Thomas Hobbs est un évangéliste merveilleux, à la diction et l’intonation parfaite, présent du début à la fin. L’intensité de son chant récitatif fait croire que la terrible histoire de persécution, de torture et mise à mort qu’est la Passion du Christ soit arrivée hier. Tout aussi convaincant et très émouvant est Benoît Arnould dans le rôle de Jésus. Autorité tranquille, acceptation de l’inacceptable - ce Jésus nous rappelle la valeur symbolique de l’histoire de la Passion. En cette époque hédoniste, où la pensée de toute la société est tournée vers la jouissance et la consommation, cette société qui vit dans le déni de la souffrance et la mort et les bannit derrière des murs épais, en cette époque il est salutaire de se rappeler que parfois la souffrance mène à sa transcendance. C’est là le symbolisme qui nous frappe dans cette oeuvre, que l’on soit chrétien ou non. Cela fonctionne très bien dans le cadre intimiste d’une petite salle, et où un petit ensemble instrumental accompagne discrètement les chanteurs. Le Banquet Céleste le fait à merveille, si bien que les solistes ont toute liberté d’exprimer leurs messages dans ces airs qui sont des commentaires philosophiques à l’histoire elle-même. La soprano Céline Scheen, l’alto Paul-Antoine Bénos-Djian - la révélation de la soirée, il faut l’admettre - , le ténor Nicholas Scott - ils sont tous remarquables, des voix claires et pures, spécialistes du répertoire baroque, à l’aise dans leur chant. Sans forcément comprendre toutes les paroles, sans forcément suivre les surtitres, le public comprend l’essence de chaque air, oubliant parfois de respirer. Remarquable aussi Tobias Berndt dans la partie de Pilatus, avec son baryton agile et chaleureux. Il donne vie au conflit de loyauté de son personnage et chante son air avec une grâce toute particulière.

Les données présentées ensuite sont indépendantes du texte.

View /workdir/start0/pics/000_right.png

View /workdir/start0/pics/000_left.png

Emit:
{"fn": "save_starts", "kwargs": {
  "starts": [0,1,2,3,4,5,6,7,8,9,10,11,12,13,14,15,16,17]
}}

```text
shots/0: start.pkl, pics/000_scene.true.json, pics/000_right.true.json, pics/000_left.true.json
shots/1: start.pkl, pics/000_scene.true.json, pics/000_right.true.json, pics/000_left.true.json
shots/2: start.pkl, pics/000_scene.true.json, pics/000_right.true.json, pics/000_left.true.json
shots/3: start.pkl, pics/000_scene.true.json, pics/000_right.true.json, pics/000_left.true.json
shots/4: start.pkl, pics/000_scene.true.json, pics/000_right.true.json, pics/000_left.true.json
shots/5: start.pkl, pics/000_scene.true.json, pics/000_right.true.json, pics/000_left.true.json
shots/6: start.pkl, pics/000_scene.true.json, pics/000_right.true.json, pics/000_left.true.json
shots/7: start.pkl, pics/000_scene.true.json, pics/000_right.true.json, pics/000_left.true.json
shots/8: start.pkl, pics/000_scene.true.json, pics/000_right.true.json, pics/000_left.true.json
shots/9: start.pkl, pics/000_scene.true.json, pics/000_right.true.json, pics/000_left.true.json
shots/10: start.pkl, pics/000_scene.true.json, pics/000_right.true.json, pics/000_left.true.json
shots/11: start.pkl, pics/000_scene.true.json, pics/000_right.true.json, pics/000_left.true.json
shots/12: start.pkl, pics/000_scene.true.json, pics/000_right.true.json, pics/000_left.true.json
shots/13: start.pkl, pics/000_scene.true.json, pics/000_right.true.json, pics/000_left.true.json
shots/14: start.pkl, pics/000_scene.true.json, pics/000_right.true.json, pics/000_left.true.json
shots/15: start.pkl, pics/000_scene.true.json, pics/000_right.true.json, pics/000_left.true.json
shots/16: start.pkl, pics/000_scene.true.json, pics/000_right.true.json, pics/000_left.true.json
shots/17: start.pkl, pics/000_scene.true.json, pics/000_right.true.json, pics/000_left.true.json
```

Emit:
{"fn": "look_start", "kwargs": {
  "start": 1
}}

Il faut saluer aussi les jeunes chanteurs de la Maîtrise de Bretagne et le Choeur Mélisme(s). La tessiture aiguë des voix d’enfants renforce encore la teneur dramatique des interventions du choeur, et les hommes de Mélisme(s) sont, comme toujours, impeccables.

Une soirée riche en émotions et en réflexions donc, saluée par des applaudissements et des bravos amplement mérités. Merci et bravo à tous!